Face à cette frontière mouvante, la première protection n'est pas assurantielle : elle est organisationnelle. Il s'agit de savoir, à tout moment, dans quel champ vous vous situez, et de le faire savoir à vos clients comme à vos partenaires.

  1. Cartographiez vos prestations. Listez précisément ce que vous faites : conseil stratégique, ingénierie de subventions, montage de dossier, mise en relation bancaire… et identifiez celles qui relèvent potentiellement de l'IOBSP.
  2. Clarifiez votre modèle de rémunération. Une commission versée par une banque pour un apport d'affaires est un signal fort d'intermédiation. Des honoraires de conseil facturés au client sur une prestation d'ingénierie financière le sont beaucoup moins.
  3. Formalisez votre périmètre dans vos contrats. Précisez par écrit l'étendue exacte de votre mission et, le cas échéant, le fait que vous n'intervenez pas comme intermédiaire bancaire et que le choix de l'établissement appartient au client.
  4. Décidez en conscience. Si l'intermédiation bancaire est au cœur de votre modèle, l'immatriculation IOBSP n'est pas une contrainte à éviter mais le cadre légal de votre activité : il faut alors l'assumer pleinement.

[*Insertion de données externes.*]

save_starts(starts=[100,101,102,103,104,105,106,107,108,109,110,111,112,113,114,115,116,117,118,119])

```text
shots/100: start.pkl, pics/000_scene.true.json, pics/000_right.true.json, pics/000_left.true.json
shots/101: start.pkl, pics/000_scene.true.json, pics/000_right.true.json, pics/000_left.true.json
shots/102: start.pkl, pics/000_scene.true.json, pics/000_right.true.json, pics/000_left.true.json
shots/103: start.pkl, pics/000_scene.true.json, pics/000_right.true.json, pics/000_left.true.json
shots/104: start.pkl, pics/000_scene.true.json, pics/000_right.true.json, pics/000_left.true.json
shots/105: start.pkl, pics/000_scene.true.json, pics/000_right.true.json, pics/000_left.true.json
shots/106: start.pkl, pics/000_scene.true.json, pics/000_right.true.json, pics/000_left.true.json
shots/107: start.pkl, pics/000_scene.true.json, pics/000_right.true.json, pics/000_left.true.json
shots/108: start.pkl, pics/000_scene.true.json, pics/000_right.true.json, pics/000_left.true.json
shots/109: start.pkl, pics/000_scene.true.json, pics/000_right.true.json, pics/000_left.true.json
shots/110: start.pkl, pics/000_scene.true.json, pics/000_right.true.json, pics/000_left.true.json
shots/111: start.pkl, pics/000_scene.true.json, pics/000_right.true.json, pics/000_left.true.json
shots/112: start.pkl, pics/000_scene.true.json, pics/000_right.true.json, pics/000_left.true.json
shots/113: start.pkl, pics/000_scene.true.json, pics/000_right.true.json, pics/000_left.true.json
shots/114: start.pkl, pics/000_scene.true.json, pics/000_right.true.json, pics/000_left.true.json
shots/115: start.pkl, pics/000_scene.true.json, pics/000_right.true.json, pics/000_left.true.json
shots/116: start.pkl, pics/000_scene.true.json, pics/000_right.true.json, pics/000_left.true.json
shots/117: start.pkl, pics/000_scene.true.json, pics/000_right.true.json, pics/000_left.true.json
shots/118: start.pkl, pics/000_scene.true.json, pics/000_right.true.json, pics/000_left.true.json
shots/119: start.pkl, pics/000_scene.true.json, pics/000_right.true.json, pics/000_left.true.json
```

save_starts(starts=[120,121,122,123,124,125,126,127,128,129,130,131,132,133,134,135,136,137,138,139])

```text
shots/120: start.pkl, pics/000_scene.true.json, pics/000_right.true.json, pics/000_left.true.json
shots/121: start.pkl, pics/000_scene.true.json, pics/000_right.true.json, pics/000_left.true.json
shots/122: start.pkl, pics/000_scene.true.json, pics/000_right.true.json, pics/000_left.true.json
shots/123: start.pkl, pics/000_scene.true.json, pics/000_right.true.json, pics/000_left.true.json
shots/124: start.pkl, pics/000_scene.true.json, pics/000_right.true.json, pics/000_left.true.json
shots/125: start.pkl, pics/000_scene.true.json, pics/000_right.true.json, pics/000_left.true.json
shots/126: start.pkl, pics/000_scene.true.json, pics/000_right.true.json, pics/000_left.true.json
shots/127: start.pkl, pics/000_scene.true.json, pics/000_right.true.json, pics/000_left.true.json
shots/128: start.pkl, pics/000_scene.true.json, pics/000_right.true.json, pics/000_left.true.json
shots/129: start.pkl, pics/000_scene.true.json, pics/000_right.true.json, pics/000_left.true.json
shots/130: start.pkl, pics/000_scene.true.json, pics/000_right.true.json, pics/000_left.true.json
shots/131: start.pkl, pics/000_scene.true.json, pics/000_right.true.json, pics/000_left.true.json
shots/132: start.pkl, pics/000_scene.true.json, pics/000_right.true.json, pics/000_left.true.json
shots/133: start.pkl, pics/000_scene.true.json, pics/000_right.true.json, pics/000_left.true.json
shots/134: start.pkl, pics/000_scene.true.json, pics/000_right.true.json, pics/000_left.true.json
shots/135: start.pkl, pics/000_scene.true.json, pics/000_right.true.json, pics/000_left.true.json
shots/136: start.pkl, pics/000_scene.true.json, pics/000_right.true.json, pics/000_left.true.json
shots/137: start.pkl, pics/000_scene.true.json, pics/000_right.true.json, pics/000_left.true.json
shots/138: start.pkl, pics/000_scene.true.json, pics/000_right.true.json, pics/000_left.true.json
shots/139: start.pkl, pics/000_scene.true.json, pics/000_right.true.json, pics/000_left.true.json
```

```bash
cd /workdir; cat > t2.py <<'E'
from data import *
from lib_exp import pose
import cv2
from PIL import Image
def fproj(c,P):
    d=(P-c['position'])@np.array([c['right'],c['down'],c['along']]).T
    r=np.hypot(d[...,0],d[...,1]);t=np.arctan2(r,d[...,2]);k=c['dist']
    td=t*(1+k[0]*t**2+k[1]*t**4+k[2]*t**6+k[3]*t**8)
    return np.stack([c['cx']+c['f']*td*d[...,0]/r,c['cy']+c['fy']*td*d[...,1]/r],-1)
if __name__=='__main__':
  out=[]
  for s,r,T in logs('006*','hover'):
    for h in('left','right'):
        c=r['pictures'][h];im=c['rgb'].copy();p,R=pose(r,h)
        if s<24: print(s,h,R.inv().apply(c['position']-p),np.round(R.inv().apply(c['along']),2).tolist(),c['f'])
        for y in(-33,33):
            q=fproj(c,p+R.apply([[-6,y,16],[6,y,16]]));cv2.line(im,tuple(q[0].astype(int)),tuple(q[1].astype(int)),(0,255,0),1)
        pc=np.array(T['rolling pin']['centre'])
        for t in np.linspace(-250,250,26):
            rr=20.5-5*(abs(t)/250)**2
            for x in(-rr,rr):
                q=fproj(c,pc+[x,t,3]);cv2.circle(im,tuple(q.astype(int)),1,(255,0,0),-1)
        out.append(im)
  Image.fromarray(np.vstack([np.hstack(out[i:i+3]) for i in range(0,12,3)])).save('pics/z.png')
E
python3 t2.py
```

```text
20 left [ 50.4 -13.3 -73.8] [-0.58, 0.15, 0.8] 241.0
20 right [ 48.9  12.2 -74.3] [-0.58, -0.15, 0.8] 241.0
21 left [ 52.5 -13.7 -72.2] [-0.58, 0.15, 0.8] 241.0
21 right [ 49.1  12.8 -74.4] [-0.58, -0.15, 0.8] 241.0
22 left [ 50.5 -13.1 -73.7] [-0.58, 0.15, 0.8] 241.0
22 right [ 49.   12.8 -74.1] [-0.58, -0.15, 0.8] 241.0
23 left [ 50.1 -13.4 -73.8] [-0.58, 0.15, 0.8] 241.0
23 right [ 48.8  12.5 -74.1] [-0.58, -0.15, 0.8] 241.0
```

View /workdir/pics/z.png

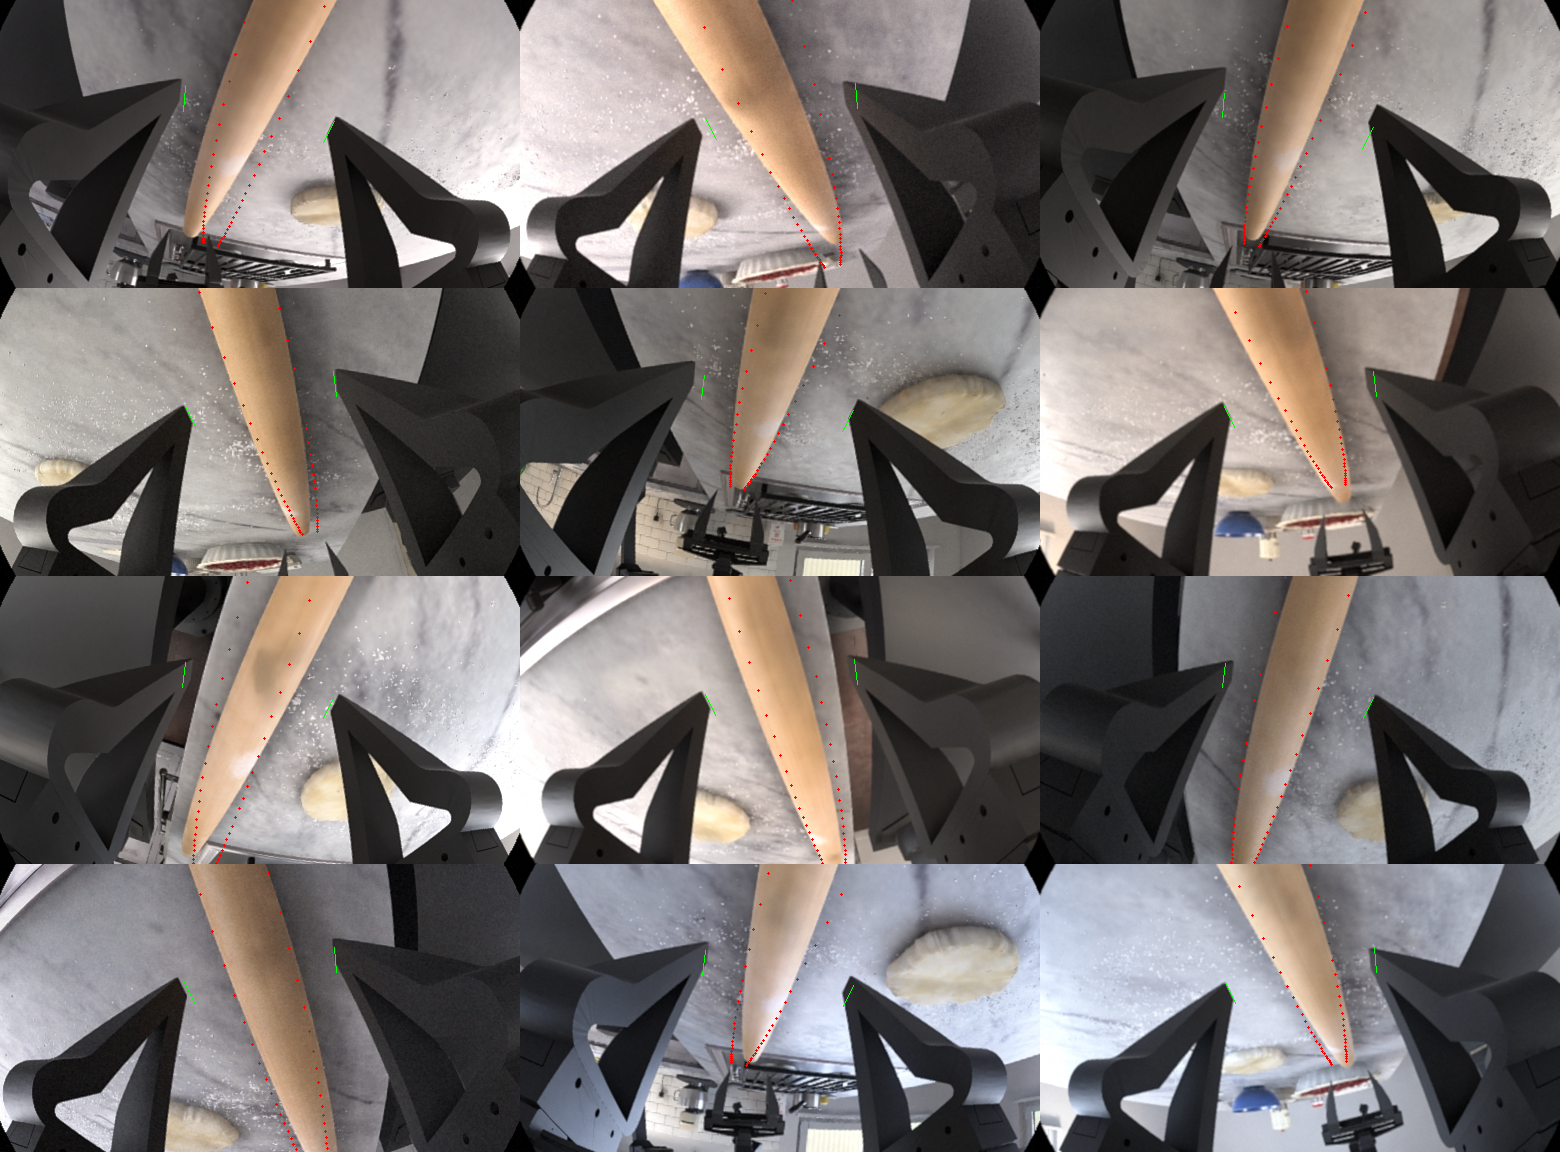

Cette clarification a aussi une vertu défensive. Le jour où un client mécontent vous reproche un financement mal obtenu, la première question sera : à quel titre êtes-vous intervenu ? Un périmètre écrit et cohérent avec votre pratique réelle est votre meilleure ligne de défense. Pour situer ce risque dans l'ensemble de votre couverture, notre page assurance conseil en financement détaille les garanties adaptées à ce métier de frontière.

Le rôle de la RC Pro : obligatoire pour l'IOBSP, indispensable pour le conseil

Quelle que soit la rive sur laquelle vous vous situez, la RC Professionnelle est centrale — mais pour des raisons différentes selon votre statut.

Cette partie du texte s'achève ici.